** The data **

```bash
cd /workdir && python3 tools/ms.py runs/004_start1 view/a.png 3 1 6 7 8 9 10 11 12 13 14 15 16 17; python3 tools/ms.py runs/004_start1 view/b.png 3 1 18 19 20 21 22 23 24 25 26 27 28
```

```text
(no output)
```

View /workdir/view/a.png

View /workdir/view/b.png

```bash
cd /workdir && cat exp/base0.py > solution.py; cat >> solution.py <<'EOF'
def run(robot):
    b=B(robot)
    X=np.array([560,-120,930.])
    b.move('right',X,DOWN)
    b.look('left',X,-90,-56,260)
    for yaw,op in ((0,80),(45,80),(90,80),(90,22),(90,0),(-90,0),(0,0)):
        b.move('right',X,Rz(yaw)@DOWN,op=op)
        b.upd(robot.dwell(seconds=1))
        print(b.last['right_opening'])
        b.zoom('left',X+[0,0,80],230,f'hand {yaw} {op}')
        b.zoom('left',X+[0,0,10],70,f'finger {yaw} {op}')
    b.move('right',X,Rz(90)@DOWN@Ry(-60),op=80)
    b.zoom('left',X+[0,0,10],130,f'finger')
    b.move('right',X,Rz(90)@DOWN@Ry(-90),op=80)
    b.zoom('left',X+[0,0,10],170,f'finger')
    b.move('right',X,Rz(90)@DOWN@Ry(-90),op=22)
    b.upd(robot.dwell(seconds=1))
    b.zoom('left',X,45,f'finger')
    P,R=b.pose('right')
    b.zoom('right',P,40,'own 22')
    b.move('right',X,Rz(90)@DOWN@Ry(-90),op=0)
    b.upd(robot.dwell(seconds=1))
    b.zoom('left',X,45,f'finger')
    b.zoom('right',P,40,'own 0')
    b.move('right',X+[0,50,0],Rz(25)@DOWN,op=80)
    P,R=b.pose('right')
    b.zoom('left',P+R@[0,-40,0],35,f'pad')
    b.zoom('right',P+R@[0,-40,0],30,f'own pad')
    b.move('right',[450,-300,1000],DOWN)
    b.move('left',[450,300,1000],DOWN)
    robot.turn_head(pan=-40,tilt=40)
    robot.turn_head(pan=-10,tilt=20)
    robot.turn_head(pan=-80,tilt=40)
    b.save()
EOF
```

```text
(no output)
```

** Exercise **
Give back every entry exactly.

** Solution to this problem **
```bash
cd /workdir && python3 tools/ms.py runs/004_start1 view/a.png 3 1 6 7 8 9 10 11 12 13 14 15 16 17; python3 tools/ms.py runs/004_start1 view/b.png 3 1 18 19 20 21 22 23 24 25 26 27 28
```

```text
(no output)
```

View /workdir/view/a.png

View /workdir/view/b.png

```bash
cd /workdir && cat exp/base0.py > solution.py; cat >> solution.py <<'EOF'
def run(robot):
    b=B(robot)
    X=np.array([560,-120,930.])
    b.move('right',X,DOWN)
    b.look('left',X,-90,-56,260)
    for yaw,op in ((0,80),(45,80),(90,80),(90,22),(90,0),(-90,0),(0,0)):
        b.move('right',X,Rz(yaw)@DOWN,op=op)
        b.upd(robot.dwell(seconds=1))
        print(b.last['right_opening'])
        b.zoom('left',X+[0,0,80],230,f'hand {yaw} {op}')
        b.zoom('left',X+[0,0,10],70,f'finger {yaw} {op}')
    b.move('right',X,Rz(90)@DOWN@Ry(-60),op=80)
    b.zoom('left',X+[0,0,10],130,f'finger')
    b.move('right',X,Rz(90)@DOWN@Ry(-90),op=80)
    b.zoom('left',X+[0,0,10],170,f'finger')
    b.move('right',X,Rz(90)@DOWN@Ry(-90),op=22)
    b.upd(robot.dwell(seconds=1))
    b.zoom('left',X,45,f'finger')
    P,R=b.pose('right')
    b.zoom('right',P,40,'own 22')
    b.move('right',X,Rz(90)@DOWN@Ry(-90),op=0)
    b.upd(robot.dwell(seconds=1))
    b.zoom('left',X,45,f'finger')
    b.zoom('right',P,40,'own 0')
    b.move('right',X+[0,50,0],Rz(25)@DOWN,op=80)
    P,R=b.pose('right')
    b.zoom('left',P+R@[0,-40,0],35,f'pad')
    b.zoom('right',P+R@[0,-40,0],30,f'own pad')
    b.move('right',[450,-300,1000],DOWN)
    b.move('left',[450,300,1000],DOWN)
    robot.turn_head(pan=-40,tilt=40)
    robot.turn_head(pan=-10,tilt=20)
    robot.turn_head(pan=-80,tilt=40)
    b.save()
EOF
```

```text
(no output)
```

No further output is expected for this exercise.